Chef Ben Alexander brings passion for local foods to Cowboy Chef's Table

Chef Ben Alexander brings passion for local foods to Cowboy Chef's Table

Sara Plummer
Chef Ben Alexander brings passion for local foods to Cowboy Chef's Table

Chef Ben Alexander, executive chef of downtown Tulsa’s The Tavern restaurant, is bringing his local-first approach to cooking to the next Cowboy Chef’s Table on April 10.

“I’m very excited to be a part of the Cowboy Chef’s Table series. I am also very honored to help the next wave of culinary talent meet their dreams of being part of the hospitality industry,” said Alexander.

The fifth luncheon in the Cowboy Chef’s Table series is Tuesday, April 10, at noon in the State Room on the OSUIT campus, 1801 East 4th St., in Okmulgee.

First, guest chefs spend the morning with students teaching them how to prepare the menu’s dishes.

“I love learning new ideas and techniques as well as lending all of my knowledge that I have gained in my 20 years of being in the industry,” he said. “I have many more things I want to learn in my career so I can then pass down that knowledge to someone else.”

At noon, Alexander will present a cooking demonstration of that day’s featured menu to guests in the State Room and will talk about his career and culinary style.

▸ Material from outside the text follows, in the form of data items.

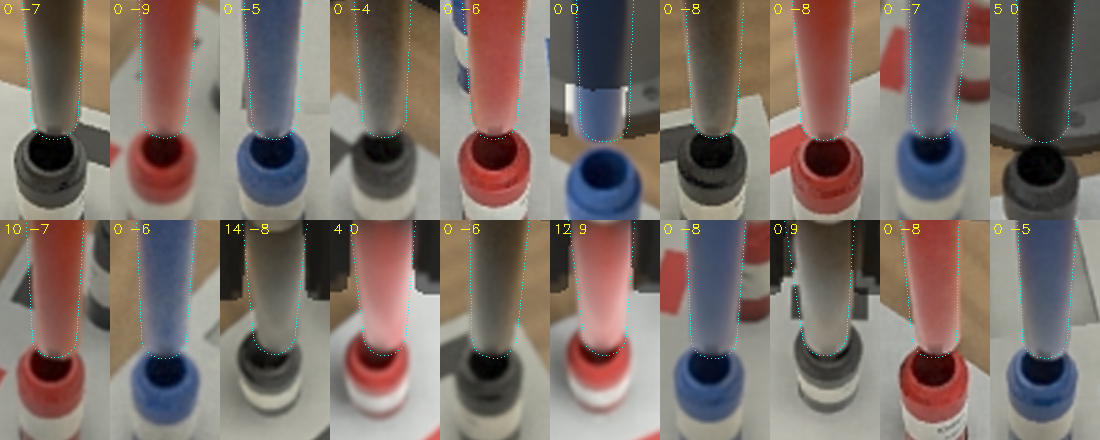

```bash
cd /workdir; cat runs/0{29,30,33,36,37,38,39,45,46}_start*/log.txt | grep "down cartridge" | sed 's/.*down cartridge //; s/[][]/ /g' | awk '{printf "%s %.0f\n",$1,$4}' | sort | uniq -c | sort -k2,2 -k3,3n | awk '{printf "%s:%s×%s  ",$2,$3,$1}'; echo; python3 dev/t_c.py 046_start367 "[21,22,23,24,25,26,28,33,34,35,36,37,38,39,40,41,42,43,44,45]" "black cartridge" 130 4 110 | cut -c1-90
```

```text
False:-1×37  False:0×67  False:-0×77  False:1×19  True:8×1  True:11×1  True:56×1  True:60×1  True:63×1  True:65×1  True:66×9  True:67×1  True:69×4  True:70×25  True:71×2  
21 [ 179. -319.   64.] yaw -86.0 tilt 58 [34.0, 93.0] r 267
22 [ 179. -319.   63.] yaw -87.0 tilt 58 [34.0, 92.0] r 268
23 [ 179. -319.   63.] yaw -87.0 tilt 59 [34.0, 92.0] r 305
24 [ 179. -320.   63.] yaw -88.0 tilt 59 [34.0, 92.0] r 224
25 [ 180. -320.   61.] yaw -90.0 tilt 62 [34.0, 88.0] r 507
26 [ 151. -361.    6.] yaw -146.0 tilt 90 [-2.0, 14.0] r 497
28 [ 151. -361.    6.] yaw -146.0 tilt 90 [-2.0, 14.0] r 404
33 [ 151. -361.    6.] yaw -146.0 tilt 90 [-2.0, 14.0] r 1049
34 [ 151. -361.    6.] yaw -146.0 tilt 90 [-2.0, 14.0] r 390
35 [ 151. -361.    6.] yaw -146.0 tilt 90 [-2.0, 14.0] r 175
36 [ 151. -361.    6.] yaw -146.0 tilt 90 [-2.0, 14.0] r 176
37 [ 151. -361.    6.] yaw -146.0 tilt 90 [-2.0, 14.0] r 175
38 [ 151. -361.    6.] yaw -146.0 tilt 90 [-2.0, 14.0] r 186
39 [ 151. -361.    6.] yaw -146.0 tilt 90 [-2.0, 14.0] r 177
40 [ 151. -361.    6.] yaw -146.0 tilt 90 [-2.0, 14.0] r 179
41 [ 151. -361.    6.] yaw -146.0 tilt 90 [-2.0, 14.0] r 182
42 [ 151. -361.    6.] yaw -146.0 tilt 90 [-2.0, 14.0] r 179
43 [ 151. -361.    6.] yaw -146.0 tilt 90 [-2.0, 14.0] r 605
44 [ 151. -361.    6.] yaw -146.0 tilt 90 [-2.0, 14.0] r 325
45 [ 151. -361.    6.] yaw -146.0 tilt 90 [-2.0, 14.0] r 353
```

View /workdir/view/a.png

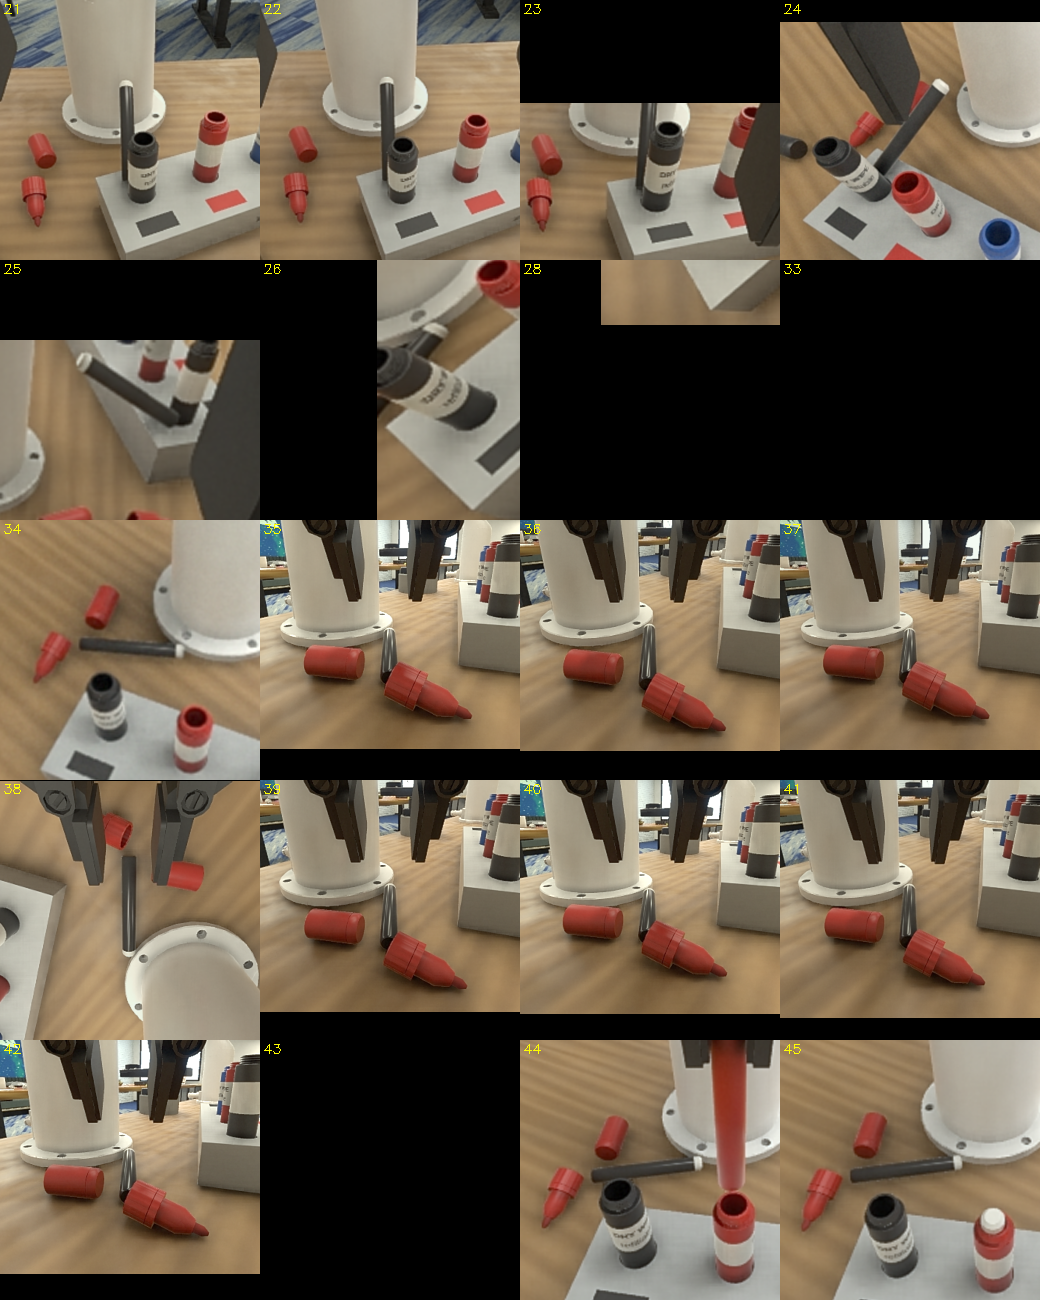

Tickets to the luncheon are $15 with proceeds going to the Cowboy Chef’s Table Scholarship Fund for OSUIT culinary students. U.S. Foods and Ben E. Keith are donating the food for the luncheons, and U.S. Foods has already donated $500 to the scholarship fund.

School of Culinary Arts Dean Gene Leiterman said he wanted to have an event that would benefit students and bring renowned chefs as well as guests from the surrounding area and potential students to the OSUIT campus.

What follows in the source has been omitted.